Don't go firing off that Javonte Williams ADP rocket just yet. It's possible Gordon's injury re-occurs and lingers to the point where it makes sense to adjust Williams' value, but at this point, we have every reason to believe Gordon is going to be just fine for the start of the season. And, while it's possible Gordon's role is decreased in favor of Williams, reports out of training camp don't exactly suggest that has been the case so far. Williams has significant upside in what should be a very good offense, but he's more like a high-end RB2 as long as Gordon is healthy. Gordon is more like a flex option, though ideally, you'd have him on your bench just in case something happens with Williams that causes Gordon to step into a significant role – he has similar upside to Williams as a lead back. 

  • Chris Godwin continues to see more activity in practice – Godwin was spotted working in 7-on-7 situations Monday and Tuesday after being limited to individual drills prior to that. He's still a ways away from being cleared for contact and everything that entails as he continues to work his way back from a torn ACL, which means he's still in question for Week 1, but any forward momentum is a good sign. He remains worth targeting around the fifth or sixth round, but you'll probably have to be patient early on as he works his way back to full speed. 
  • Miles Sanders is dealing with a hamstring injury – It's not clear when Sanders suffered the injury, as he played in the team's preseason opener Friday, but this isn't a great sign given Sanders' injury history. Hamstring injuries can be tricky, especially at this time of year, so don't be surprised if he sits out this weekend's preseason game against the Browns, but hopefully, it won't impact his availability for Week 1. Sanders still looks like the Eagles RB1, but his grip on the job may not be a firm one, so hopefully, this isn't a serious issue. 
  • Kenny Pickett was upgraded to the second team in practice – And he even took some first-team reps during Tuesday's practice. Mitchell Trubisky has taken nearly all of the first-team reps going back to offseason programs, so this could be a sign that Pickett is pushing. Pickett was impressive in the preseason opener, as The Athletic's Ted Nguyen noted in his film breakdown column Tuesday. This has looked like a competition in name only for most of camp, but this may be a sign that Pickett is starting to push for an opportunity. Ideally, one of these quarterbacks will actively win the job, rather than just taking it by default, because the Steelers weapons remain quite impressive. 
  • Rachaad White is returning kickoffs for the Buccaneers – This doesn't directly matter for Fantasy unless you play in leagues that reward return yards. However, it's actually a pretty good sign for White's chances of being active on game days – which obviously increases his chances of having a role from Week 1. He's a little down on the depth chart right now, but it wouldn't be a surprise at all if White pushed Giovani Bernard to be the backup, and White's pass-catching skills could make him a very valuable Fantasy option if he's playing regularly. He's worth a late-round flier in Fantasy. 
  • Kenyan Drake's spot on the Raiders may be in doubt – The fact that Ameer Abdullah was inactive along with Josh Jacobs in the second preseason indicates his job as the primary pass-catching back may be safe.
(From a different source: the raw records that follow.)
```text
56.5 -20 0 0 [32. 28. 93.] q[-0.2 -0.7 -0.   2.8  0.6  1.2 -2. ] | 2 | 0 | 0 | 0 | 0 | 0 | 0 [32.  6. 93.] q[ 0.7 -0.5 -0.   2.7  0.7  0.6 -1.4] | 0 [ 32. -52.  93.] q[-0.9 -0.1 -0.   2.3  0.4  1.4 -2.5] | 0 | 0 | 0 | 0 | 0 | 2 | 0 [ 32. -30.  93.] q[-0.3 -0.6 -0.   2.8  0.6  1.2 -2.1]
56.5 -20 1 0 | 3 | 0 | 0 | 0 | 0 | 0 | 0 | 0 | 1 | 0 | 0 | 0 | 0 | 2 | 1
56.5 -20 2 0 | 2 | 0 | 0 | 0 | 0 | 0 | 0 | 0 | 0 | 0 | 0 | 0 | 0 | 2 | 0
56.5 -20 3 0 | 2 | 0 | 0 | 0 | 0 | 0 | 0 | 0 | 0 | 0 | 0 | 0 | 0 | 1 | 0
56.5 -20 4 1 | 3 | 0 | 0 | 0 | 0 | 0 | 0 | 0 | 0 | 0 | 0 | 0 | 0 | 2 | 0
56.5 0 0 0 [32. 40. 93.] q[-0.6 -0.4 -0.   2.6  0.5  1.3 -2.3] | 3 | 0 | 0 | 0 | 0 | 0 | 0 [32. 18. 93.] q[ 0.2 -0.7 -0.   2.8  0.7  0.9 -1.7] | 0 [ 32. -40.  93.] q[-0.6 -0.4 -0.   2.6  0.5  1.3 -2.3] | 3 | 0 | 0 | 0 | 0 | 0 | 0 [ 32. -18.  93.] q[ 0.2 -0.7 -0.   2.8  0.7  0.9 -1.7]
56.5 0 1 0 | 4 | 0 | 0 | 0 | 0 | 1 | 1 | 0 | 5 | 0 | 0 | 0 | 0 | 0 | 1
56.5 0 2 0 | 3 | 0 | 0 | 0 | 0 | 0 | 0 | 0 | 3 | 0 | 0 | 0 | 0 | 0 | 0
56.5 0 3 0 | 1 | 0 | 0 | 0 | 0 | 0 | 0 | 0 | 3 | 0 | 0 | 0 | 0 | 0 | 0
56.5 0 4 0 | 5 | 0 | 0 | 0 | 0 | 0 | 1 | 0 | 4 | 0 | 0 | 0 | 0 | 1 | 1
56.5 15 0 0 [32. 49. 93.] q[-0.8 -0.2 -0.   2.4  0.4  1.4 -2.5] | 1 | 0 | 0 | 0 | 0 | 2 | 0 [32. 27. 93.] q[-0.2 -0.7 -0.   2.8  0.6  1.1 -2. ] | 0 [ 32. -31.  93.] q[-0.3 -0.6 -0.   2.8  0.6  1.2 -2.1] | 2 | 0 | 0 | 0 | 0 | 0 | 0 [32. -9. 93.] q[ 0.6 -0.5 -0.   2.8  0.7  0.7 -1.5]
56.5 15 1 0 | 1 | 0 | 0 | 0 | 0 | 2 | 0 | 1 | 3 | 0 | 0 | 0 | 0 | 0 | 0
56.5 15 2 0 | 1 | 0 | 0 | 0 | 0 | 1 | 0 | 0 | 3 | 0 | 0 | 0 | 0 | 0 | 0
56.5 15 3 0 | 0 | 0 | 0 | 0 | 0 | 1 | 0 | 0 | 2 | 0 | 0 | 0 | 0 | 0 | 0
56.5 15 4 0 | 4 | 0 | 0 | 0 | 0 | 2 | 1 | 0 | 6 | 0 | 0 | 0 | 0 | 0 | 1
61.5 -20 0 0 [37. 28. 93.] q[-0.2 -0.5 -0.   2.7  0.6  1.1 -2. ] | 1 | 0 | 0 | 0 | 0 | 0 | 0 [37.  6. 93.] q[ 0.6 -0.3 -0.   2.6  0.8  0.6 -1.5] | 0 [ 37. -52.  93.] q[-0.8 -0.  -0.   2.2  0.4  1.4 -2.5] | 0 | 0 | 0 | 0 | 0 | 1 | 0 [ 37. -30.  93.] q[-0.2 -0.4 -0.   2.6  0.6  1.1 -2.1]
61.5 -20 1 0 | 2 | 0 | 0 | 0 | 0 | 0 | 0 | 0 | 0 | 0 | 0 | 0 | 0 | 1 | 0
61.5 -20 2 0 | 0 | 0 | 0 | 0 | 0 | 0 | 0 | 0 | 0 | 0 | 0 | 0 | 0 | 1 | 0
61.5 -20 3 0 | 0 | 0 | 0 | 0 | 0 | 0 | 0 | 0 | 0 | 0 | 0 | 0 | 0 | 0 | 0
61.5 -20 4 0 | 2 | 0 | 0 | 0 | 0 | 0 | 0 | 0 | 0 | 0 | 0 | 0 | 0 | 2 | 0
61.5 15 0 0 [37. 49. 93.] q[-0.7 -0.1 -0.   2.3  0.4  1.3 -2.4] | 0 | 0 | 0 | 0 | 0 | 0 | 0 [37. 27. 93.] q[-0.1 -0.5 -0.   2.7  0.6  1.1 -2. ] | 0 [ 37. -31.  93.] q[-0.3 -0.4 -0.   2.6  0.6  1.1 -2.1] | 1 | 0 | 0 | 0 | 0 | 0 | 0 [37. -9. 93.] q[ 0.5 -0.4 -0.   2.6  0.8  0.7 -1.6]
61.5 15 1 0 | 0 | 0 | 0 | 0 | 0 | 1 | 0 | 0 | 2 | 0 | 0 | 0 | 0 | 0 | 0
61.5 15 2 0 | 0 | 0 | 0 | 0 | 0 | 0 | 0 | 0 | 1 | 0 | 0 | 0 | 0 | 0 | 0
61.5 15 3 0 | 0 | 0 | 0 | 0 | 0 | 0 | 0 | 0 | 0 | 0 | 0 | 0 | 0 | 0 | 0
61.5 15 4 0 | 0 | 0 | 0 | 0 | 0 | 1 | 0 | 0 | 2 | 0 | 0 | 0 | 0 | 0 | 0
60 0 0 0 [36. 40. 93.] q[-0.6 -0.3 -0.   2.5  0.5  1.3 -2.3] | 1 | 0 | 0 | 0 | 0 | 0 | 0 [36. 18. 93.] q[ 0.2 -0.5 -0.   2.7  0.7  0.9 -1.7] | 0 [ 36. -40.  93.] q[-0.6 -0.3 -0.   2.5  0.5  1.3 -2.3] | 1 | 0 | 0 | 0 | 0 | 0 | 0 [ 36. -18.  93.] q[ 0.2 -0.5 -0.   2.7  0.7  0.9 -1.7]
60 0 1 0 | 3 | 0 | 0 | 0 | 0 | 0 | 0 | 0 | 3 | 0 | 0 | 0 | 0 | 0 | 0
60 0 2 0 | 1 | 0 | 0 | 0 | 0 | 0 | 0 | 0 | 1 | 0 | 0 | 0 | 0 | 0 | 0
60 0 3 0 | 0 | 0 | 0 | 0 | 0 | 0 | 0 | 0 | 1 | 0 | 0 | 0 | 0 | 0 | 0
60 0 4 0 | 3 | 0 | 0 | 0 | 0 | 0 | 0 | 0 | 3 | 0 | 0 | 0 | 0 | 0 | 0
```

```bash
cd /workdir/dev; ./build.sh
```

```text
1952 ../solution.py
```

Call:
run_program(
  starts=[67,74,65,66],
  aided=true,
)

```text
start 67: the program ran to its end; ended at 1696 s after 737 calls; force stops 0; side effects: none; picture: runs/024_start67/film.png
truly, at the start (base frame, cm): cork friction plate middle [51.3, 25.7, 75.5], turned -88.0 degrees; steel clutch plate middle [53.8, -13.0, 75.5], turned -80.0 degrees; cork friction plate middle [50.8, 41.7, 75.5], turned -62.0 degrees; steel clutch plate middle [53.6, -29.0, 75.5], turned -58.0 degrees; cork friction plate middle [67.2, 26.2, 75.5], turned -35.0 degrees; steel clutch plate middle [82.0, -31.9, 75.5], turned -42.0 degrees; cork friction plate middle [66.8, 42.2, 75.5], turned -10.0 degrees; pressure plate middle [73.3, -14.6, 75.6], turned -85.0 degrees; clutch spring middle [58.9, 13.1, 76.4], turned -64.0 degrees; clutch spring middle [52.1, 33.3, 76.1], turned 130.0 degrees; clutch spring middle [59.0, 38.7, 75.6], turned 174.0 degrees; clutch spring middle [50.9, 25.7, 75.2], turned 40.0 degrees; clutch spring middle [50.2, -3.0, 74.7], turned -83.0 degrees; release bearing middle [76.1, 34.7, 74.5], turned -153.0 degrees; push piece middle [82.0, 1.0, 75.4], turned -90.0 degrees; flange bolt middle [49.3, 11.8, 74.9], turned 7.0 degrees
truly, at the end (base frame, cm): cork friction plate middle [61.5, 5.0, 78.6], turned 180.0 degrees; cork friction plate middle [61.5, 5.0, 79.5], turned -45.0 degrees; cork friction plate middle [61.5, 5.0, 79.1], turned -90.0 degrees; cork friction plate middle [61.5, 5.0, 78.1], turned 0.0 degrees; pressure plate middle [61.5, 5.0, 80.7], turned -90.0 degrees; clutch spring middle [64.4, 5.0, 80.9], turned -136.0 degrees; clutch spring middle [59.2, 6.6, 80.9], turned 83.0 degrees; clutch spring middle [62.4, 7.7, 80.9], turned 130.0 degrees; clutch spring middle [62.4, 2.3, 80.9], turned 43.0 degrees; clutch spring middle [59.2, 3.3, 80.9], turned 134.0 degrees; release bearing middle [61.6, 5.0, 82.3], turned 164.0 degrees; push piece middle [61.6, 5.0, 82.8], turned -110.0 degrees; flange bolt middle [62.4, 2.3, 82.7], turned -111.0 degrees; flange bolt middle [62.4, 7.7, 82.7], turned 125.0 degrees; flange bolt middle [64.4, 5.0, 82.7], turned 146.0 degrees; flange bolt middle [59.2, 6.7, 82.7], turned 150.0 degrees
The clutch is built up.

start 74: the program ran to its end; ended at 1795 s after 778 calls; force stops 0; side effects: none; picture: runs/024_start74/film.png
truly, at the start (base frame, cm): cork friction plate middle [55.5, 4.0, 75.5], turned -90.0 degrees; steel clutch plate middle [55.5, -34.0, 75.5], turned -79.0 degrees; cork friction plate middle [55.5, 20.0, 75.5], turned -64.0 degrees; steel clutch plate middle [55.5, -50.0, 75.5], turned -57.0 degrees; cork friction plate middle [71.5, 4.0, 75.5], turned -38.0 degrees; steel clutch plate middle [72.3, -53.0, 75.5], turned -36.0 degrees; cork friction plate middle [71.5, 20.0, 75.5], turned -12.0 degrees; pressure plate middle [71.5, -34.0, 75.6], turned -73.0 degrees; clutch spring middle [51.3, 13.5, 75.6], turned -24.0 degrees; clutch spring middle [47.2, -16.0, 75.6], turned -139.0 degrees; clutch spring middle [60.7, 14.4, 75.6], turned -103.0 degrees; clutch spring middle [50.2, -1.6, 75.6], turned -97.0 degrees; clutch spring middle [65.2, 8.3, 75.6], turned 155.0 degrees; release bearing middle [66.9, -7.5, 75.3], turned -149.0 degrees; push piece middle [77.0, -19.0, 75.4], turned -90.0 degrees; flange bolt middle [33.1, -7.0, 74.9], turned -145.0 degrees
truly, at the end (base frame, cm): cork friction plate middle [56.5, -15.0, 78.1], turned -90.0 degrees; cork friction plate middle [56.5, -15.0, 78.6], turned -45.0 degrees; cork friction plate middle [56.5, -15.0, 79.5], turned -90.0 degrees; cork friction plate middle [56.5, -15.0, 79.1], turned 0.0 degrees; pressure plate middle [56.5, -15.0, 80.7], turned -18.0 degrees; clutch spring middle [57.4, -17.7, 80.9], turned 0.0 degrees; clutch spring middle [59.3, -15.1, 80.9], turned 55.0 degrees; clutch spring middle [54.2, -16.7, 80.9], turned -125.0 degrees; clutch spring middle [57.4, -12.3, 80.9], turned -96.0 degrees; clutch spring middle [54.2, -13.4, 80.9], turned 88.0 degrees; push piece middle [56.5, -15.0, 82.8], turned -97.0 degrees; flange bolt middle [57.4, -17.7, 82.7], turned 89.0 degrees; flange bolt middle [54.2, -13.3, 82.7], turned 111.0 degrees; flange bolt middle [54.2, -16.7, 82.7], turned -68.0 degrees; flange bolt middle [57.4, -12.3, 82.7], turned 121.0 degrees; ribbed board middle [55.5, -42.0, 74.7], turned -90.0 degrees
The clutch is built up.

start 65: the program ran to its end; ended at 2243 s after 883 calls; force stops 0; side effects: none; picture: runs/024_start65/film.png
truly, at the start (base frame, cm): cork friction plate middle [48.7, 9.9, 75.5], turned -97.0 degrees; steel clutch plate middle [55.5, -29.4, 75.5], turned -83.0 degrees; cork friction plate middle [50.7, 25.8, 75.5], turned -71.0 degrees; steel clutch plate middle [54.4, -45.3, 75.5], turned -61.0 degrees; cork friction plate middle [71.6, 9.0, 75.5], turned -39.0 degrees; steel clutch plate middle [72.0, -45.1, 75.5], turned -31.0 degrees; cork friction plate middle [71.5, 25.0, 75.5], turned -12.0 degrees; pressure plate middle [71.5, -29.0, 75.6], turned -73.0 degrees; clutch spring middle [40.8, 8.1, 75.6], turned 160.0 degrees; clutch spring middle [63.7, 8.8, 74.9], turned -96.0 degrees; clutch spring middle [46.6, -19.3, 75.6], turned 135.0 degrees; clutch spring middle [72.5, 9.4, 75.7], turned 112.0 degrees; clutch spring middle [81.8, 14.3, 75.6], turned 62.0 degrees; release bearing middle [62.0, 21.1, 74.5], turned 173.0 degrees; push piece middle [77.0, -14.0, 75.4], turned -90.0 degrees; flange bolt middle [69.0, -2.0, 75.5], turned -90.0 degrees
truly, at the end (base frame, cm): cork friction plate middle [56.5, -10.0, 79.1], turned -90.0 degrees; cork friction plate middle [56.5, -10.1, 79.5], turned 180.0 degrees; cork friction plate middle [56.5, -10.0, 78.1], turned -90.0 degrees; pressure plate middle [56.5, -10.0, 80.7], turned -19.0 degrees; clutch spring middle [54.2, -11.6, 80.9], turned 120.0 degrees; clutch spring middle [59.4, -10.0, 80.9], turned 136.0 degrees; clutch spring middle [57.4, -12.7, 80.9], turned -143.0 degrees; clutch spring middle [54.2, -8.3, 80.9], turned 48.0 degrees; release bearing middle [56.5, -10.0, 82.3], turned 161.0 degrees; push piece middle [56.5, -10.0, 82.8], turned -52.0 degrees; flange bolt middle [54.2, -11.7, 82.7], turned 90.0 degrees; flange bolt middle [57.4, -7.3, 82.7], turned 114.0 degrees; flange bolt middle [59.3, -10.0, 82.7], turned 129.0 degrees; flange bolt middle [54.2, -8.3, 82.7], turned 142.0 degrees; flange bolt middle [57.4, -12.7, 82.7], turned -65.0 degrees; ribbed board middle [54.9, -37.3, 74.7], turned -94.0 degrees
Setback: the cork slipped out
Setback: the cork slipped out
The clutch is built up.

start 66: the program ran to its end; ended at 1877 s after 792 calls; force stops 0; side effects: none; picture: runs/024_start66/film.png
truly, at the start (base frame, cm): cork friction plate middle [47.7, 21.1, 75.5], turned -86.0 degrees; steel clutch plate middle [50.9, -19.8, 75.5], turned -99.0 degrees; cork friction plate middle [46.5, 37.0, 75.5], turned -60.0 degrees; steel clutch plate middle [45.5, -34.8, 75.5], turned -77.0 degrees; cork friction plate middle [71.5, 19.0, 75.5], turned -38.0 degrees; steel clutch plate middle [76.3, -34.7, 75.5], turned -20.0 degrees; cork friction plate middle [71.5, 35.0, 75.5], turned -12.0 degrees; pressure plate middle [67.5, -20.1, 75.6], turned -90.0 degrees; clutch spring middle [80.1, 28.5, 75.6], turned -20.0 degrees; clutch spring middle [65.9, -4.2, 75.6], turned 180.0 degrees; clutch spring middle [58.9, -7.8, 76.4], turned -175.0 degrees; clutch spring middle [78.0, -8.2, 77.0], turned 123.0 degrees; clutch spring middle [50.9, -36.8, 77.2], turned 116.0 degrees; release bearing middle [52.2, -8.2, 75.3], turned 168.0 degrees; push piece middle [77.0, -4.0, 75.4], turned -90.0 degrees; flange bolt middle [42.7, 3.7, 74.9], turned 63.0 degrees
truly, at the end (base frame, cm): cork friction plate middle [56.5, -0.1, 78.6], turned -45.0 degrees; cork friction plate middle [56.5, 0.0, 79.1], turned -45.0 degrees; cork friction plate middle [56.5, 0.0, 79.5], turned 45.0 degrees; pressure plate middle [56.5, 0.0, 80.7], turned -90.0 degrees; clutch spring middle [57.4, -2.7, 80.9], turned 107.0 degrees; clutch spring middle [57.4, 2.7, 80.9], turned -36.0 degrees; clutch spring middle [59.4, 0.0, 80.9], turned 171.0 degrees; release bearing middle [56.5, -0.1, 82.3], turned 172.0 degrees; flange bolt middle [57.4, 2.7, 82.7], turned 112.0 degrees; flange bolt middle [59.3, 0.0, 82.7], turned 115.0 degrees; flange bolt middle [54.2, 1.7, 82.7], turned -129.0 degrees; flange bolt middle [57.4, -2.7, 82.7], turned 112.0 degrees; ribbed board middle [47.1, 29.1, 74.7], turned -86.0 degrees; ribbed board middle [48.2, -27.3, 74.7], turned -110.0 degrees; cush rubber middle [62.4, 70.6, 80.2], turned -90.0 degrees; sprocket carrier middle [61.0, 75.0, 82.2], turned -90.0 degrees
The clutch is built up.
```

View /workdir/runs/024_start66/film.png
That left Drake competing with rookie Zamir White to be the No. 3 back and Jacobs' direct backup. White remains one of my favorite deep sleepers. 
  • Zack Moss "has only strengthened his case to be a game-day active" – This could all just be camp talk, but the buzz around Moss has been consistent from Day One, and he's been getting first-team reps. If Moss plays even a small role on game days, that would make it very hard for either Devin Singletary or James Cook to be Fantasy viable, because this hasn't been a particularly good offense for RB production – in fact, over the three years Josh Allen has been the starter, it has been the worst in the NFL. A three-way split would render all three unusable.